The seats were fabulous. FABULOUS. Six rows off the glass on one of the goals. So the action was coming toward us and going away from us instead of whipping past us from left to right and back again. Right there was a win. Visually, it was entertaining. The white ice with the players in black uniforms flying over them…it was a feast for the eyes. I’ve been to many hockey games (albeit long ago) and my memories of those games are similar to my memory of last night’s game. Not much about the game, more about individual players and what was going on AROUND the game. Visually it is stunning but I really never have gotten into the specifics of the game. I felt sorry for Tim Thomas losing and I was annoyed that the fans booed at the end of the game (not knowing hockey fan etiquette, is this something the fans always do? Are they booing the team that won, not their own team?) and those who stayed with two minutes to go and then suddenly decided the comeback was impossible so they bolted.
For me, the thing I can’t get past, is not only the acceptance but the encouragement of violence. Before each period of the game, the video board showed footage of the team along with the heart-pounding music, to get the fans into it. (That alone struck me odd…we already did that before the game began…it was like celebrating three mini-games instead of one full game.) Every other clip (and in some instances, EVERY clip) was of a fight or a really hard hit. The fans, of course, were going crazy and it was obvious that the mission of the videos was clear: Get as angry and worked up about this as possible. I have a hard time getting excited at the prospect of guys taking the ice in anticipation of fighting. It’s something I can’t wrap my mind around. I know many hockey fans will tell me either I’m too soft or I don’t get that fighting is a huge part of hockey. Maybe so. But the violent images being flashed on a giant screen all night only served to make me uncomfortable with the people around me screaming for blood.
As Red Sox fans we can point to the ARod/Tek fight from 2004 as being a bit inspirational for the team and for what happened that year. But Jason Varitek has spent years separating himself from that, insisting he was wrong to get into it and refusing to sign photos of it. The fights are few and far between in baseball (and most of them not really fights anyway) and last night made me grateful for that.
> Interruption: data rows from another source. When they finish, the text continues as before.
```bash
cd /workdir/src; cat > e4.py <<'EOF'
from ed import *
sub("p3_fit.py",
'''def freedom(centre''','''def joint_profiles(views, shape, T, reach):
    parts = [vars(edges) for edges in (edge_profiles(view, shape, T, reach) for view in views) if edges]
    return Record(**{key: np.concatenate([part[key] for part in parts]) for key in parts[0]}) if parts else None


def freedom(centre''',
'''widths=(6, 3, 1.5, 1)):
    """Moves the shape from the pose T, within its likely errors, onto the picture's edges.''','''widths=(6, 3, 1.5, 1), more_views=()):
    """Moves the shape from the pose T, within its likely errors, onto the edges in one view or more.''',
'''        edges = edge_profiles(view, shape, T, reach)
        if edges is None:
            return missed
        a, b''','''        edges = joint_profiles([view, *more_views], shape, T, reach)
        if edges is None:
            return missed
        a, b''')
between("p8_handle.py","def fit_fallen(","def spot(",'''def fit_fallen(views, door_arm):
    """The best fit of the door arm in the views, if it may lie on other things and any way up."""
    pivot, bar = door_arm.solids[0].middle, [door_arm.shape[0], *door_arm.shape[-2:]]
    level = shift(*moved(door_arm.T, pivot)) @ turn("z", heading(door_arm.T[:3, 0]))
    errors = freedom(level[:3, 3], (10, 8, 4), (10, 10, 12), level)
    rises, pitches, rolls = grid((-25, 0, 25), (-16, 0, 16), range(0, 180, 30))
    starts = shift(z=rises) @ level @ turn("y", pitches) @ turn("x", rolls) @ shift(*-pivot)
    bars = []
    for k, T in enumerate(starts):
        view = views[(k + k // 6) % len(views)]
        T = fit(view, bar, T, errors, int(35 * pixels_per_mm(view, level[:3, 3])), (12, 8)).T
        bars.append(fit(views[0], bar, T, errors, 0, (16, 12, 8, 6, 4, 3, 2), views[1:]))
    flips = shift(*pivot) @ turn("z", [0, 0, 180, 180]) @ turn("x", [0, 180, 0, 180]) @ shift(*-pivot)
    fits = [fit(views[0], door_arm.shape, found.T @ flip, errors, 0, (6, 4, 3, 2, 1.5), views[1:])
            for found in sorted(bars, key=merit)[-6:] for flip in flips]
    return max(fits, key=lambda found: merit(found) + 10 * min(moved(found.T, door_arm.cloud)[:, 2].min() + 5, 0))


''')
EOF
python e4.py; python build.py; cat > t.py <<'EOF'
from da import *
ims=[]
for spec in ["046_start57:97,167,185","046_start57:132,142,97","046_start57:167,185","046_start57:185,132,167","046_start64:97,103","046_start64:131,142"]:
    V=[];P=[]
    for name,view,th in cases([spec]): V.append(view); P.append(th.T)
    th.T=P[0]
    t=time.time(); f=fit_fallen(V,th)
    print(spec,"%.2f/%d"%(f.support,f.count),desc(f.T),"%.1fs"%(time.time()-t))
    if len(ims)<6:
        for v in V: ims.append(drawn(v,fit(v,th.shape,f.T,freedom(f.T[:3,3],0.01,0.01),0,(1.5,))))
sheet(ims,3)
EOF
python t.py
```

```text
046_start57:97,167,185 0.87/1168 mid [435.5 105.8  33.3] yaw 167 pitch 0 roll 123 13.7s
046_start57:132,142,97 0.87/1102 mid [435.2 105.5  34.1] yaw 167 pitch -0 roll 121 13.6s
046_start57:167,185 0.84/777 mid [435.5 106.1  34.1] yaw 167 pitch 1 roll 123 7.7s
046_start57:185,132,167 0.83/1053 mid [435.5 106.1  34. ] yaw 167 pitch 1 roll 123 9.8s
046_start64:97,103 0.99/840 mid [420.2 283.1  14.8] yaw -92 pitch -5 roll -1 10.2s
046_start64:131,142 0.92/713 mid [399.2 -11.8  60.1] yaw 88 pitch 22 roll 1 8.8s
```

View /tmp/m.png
My parents have always been Boston-based sports fans. Along with trips to Fenway, my father courted my mother by taking her to Bruins and Celtics games as well. I remember many nights when I was very young, sneaking into my parents room while my mother slept and my father watched the Bruins on his small black and white television and just adoring Brad Park. Hell, I watched every game the US Hockey team played in 1980, not just the “miracle” game. So even last night I had some nostalgia for those days and I could see myself becoming attached to players if I truly followed the games. But I don’t ever see myself becoming attached to the game itself like I was when I was younger.
That isn’t to say I wasn’t happy for the experience. Great seats, great company and a fun night out. The Garden is visually stunning (although I have to admit I feel no connection to it the way I did with the “old” Garden), a beautiful place to see an event. I’ll just stick to the Celtics being my sporting event of choice there.
You haven’t lost me Red Sox. Certainly not to hockey!